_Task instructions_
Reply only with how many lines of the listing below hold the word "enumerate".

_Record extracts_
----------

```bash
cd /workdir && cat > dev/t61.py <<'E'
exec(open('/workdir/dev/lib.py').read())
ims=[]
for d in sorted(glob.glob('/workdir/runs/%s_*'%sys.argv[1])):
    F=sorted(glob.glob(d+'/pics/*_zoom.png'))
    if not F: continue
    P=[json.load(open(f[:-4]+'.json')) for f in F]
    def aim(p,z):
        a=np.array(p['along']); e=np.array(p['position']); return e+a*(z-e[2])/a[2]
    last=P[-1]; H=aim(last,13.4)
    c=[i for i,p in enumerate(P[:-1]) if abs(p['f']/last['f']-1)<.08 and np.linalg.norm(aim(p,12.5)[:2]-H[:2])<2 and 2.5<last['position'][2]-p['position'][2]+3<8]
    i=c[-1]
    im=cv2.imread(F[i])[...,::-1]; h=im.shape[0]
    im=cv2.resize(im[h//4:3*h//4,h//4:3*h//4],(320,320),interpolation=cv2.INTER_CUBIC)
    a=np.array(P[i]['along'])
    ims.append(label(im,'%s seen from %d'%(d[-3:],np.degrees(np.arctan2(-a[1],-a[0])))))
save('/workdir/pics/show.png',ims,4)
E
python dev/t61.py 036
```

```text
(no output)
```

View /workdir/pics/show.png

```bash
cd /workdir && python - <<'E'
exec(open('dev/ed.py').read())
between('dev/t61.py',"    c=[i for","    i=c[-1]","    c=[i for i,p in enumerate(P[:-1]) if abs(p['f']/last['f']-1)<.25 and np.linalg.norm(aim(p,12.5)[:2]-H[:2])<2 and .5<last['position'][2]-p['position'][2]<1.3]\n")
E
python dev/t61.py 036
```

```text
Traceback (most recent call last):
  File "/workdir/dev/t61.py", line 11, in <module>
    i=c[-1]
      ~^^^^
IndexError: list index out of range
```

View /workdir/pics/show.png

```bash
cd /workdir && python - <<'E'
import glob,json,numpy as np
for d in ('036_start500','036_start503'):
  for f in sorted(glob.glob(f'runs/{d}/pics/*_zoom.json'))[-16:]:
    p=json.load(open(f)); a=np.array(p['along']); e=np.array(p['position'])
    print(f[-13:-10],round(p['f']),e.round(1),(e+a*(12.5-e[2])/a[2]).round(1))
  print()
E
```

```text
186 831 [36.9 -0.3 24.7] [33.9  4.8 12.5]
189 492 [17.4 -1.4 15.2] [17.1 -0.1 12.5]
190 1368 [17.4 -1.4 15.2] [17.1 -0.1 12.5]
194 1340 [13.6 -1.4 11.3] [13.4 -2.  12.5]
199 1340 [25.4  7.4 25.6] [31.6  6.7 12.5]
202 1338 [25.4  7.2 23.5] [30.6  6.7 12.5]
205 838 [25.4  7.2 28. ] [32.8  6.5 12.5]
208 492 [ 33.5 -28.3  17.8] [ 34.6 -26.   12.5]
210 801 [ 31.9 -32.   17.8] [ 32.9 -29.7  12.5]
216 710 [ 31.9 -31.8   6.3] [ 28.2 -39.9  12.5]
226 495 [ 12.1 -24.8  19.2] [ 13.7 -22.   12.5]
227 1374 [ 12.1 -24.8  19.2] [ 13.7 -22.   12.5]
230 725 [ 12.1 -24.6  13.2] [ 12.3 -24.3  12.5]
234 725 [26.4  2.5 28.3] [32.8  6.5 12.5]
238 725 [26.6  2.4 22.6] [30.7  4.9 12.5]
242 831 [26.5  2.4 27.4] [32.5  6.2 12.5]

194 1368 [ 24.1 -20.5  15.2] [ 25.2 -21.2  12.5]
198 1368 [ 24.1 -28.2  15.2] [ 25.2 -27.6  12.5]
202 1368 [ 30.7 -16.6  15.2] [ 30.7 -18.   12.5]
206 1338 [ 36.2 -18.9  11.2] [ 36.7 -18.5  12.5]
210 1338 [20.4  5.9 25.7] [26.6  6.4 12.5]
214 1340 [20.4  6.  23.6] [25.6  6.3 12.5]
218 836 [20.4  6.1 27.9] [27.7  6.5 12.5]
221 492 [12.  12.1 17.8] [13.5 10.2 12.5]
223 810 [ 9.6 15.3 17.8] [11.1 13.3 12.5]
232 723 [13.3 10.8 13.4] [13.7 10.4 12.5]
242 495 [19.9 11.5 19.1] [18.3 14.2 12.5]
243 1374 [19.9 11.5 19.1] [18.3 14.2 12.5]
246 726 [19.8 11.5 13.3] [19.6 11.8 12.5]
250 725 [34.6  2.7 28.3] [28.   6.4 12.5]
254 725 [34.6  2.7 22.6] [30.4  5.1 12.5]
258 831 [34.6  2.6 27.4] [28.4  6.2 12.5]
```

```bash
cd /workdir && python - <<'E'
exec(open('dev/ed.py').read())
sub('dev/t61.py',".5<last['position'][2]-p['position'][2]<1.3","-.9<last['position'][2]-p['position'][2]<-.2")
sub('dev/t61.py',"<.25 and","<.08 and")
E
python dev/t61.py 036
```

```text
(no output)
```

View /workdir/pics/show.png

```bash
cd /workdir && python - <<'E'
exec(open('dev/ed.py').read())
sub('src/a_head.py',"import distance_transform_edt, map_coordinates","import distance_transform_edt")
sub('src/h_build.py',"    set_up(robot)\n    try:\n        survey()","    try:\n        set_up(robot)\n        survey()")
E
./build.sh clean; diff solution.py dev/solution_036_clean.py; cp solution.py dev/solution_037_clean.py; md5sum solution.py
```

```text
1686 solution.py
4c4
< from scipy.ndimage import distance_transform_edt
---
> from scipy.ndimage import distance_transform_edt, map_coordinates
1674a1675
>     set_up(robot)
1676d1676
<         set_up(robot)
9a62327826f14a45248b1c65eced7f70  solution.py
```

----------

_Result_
2